Contains interfaces for each Data-Access Object (aka Data Repositories).
Since we might have eventually have two implementations, please prefix them with the type of Repository, for example JdbcTimeSeriesRepository and CassandraTimeSeriesRepository which both implement some Repository interface.
These should provide CRUD operations, thus, we should use the following names:
createOne, createMany, updateOne, updateMany, removeById
Use find methods instead of get. Make sure to use By and And. For example: findTimeSeriesById, findTimeSeriesByOrgAndPlanDateRange
Repositories should only reference entity objects. There absolutely should not be any transfer objects from the io package or domain objects referenced within a repository.
This package contains JPA entity classes that are mapped to a relational database.
Contains interfaces for each service. Parameters for domain service interfaces should only be domain objects.
It is highly discouraged to use transfer objects in a service interface parameter because that highly couples portable business logic with external interface of this application.
Contains concrete domain objects, model classes, or business objects.
This will contain all the @RestController classes. Each method will typically follow these steps:
Transform IO Request Transfer Object POJO into one or more domain objects.
Call the appropriate Service implementation that contains the business logic.
Transform the domain object into the appropriate IO Response Transfer Object POJO.
Respond with the proper HTTP Code.
Rest Resources Coding Conventions
Resources are an HTTP paths that accept verbs. The only verbs that it accepts are POST, PUT, GET, DELETE, OPTIONS, and PATCH. PUT, GET, and DELETE are idempotent operations. For this reasons, POST, PUT, GET, DELETE usually correspond with create, update, get, delete, respectively.
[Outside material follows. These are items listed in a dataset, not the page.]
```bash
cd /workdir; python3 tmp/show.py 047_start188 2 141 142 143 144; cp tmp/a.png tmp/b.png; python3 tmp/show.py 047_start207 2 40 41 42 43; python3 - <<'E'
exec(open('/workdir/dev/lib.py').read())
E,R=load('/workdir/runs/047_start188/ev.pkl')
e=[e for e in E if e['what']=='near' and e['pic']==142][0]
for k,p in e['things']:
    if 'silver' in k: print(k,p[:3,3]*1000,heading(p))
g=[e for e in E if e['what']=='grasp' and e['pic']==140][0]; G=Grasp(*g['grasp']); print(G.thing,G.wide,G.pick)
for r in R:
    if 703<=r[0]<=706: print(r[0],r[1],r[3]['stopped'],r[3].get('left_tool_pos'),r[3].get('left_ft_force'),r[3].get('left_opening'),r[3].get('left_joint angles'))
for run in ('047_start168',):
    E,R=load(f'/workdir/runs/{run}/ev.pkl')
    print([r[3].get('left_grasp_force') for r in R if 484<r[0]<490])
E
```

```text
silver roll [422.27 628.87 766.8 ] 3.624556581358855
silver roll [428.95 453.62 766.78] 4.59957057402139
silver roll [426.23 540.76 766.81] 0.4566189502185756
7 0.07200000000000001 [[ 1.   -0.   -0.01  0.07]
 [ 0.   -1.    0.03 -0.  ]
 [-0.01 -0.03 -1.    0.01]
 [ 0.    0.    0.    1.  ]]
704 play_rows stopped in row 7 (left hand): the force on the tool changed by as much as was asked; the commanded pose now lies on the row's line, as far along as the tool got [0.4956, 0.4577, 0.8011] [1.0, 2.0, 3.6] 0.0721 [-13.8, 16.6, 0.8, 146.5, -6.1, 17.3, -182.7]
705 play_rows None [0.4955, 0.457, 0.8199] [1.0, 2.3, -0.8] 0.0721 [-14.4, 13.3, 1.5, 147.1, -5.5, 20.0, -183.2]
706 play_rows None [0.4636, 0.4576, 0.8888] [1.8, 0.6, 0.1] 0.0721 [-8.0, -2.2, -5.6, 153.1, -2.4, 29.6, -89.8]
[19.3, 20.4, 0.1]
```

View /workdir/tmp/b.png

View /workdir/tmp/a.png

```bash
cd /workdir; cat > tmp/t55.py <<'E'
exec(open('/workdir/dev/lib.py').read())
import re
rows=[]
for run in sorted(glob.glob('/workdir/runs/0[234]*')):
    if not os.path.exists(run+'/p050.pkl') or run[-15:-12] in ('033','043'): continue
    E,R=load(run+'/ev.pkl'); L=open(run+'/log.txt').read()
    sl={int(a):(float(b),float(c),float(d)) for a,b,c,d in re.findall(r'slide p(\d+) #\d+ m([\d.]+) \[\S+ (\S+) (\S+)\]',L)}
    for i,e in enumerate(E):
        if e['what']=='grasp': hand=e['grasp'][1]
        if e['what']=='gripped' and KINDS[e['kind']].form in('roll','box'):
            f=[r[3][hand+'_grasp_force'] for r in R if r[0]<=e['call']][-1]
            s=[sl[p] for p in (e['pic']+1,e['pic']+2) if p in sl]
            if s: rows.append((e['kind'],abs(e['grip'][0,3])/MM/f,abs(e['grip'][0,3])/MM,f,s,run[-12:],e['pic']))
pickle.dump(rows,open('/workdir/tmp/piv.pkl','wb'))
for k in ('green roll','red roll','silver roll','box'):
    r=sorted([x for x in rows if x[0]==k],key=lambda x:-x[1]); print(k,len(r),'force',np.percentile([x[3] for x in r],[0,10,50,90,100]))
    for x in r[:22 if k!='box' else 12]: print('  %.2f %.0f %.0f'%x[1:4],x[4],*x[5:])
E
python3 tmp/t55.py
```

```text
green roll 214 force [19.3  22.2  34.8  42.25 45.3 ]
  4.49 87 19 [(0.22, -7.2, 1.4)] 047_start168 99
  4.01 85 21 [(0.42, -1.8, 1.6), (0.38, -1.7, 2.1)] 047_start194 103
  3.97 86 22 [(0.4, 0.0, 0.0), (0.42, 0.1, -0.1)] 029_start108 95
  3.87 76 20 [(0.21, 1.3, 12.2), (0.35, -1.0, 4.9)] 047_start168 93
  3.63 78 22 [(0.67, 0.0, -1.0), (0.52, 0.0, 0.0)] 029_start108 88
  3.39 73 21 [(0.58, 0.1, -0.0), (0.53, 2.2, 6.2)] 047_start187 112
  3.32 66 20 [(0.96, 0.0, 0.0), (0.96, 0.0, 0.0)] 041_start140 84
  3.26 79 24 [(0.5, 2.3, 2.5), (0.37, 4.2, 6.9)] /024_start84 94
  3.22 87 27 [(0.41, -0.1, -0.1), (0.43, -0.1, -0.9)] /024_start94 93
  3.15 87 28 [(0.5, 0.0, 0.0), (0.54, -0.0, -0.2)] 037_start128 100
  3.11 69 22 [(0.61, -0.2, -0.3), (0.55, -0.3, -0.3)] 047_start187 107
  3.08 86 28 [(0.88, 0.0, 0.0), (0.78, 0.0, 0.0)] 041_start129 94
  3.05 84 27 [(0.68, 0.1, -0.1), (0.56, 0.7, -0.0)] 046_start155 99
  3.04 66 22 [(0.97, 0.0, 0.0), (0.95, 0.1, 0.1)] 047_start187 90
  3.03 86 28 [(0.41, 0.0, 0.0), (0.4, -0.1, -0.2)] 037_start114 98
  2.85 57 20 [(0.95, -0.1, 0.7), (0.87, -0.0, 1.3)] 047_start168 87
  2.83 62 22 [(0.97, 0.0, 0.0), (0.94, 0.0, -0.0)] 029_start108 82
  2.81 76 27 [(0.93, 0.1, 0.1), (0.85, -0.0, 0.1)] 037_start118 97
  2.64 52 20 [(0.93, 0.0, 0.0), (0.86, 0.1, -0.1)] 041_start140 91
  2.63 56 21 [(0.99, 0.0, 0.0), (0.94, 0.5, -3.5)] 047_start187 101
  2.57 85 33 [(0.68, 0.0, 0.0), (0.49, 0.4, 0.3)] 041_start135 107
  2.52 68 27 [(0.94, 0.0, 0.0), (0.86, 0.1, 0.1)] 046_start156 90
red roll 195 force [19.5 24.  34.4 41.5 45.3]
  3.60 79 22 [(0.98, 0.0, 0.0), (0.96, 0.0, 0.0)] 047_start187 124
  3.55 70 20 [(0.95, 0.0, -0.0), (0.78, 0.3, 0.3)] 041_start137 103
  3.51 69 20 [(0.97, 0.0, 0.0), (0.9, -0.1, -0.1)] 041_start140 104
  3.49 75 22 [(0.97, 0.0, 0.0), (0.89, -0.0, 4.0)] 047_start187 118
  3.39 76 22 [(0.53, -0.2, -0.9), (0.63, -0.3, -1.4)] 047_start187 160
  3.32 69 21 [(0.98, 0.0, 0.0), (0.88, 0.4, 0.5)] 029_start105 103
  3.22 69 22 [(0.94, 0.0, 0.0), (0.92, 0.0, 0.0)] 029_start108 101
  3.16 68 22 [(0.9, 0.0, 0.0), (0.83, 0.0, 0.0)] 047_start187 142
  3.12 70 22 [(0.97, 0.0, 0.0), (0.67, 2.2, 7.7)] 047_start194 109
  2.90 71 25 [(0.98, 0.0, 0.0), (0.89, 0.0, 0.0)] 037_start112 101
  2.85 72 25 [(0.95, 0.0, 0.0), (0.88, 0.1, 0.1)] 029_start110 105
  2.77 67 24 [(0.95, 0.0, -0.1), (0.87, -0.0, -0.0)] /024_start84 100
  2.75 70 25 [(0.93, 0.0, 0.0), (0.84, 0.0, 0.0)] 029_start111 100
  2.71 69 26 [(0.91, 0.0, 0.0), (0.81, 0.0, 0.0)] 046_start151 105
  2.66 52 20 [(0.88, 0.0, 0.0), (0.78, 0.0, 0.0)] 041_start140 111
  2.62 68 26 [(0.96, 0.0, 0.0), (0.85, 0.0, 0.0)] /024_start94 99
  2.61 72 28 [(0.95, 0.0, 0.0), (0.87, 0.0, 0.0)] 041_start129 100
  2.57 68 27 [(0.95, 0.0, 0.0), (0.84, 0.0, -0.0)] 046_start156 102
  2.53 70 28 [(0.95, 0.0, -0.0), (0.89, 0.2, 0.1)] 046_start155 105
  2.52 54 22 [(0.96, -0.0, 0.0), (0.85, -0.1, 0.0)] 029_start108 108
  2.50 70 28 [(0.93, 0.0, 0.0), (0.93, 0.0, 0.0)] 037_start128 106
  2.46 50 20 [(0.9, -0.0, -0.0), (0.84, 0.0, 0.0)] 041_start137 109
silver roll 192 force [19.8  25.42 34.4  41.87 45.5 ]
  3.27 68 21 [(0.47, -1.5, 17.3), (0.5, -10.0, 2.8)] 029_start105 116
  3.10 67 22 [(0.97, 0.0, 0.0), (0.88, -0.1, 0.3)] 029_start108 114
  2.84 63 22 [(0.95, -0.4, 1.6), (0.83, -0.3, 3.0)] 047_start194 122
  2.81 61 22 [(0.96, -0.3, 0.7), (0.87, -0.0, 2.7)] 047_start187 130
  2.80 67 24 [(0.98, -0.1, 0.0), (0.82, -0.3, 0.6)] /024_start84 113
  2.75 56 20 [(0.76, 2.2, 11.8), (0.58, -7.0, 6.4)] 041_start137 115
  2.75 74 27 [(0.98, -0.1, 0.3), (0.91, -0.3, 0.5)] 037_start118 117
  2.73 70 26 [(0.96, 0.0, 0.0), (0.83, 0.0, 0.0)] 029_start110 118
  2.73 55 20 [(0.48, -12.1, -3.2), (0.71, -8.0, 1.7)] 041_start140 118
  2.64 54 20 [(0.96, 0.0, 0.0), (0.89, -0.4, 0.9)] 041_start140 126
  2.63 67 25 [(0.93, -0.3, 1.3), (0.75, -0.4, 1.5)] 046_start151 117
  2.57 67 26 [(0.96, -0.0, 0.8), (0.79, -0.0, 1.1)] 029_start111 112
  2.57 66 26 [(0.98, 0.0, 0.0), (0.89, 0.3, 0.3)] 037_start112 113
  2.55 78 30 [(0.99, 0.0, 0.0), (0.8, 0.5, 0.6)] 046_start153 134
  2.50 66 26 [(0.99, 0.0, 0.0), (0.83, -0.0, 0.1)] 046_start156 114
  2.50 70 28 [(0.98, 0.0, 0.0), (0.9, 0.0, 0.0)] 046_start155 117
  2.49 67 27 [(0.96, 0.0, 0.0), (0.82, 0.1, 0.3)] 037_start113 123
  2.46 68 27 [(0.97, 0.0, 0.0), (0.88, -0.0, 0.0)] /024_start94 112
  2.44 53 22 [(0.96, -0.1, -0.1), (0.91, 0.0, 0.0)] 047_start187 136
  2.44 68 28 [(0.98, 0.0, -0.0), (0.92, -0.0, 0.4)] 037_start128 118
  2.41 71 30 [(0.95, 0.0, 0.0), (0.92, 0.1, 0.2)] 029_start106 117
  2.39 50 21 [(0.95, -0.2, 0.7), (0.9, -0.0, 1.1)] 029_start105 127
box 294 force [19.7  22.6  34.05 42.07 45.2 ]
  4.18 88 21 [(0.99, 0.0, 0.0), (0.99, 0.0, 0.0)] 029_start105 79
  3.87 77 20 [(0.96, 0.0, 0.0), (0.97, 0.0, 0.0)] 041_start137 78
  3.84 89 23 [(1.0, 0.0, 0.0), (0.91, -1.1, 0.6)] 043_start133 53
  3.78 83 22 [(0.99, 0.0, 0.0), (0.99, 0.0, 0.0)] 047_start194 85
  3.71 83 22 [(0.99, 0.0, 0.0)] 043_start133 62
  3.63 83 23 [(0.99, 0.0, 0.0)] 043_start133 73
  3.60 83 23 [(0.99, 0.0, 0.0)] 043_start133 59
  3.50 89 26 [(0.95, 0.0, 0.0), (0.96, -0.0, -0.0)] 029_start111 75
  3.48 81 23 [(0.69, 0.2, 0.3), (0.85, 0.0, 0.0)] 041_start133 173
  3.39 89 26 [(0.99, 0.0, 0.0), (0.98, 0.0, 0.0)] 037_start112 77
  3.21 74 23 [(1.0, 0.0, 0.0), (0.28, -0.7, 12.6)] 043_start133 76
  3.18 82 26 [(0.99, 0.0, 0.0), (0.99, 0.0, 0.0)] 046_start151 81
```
DO NOT USE verb names for rest resources. NEVER return true/false flags to indicate something succeeded or failed. Instead, use the correct HTTP response codes (you can review them at this reference). Absolutely no business logic nor persistence logic will exist in this layer. Business Logic will be delegated to Service layer.
GET operations should correspond to find method names. Do not use the term get in controller method names because in Java get should be used for properties.
POST operations should correspond to create method names.
PUT operations should correspond to update method names.
DELETE operations should correspond to remove method names.
If a method retrieves or updates many, please use the word many in the method name, for example findManyByOrganization.
You can also use the term all if your method retrieves all, such as findAll.
If the method updates only one entity, then please use the word one in the method name, for example findOneById.
This will contain any POJOs that are used in the HTTP Request / Response. We use POJOs here because they are easily serialized with Jackson. I expect each supported HTTP Method to have its own Request and Response POJO.
- Use the suffix Request for requests, and Response for responses.
- Use the word Find, Create, Remove in an HTTP GET, DELETE respectively, but use the HTTP method name for other objects.
- Use the word One for singular, and Many for plural.
- Add the suffix TO to each IO object so that it is easily recognizable as a transfer object.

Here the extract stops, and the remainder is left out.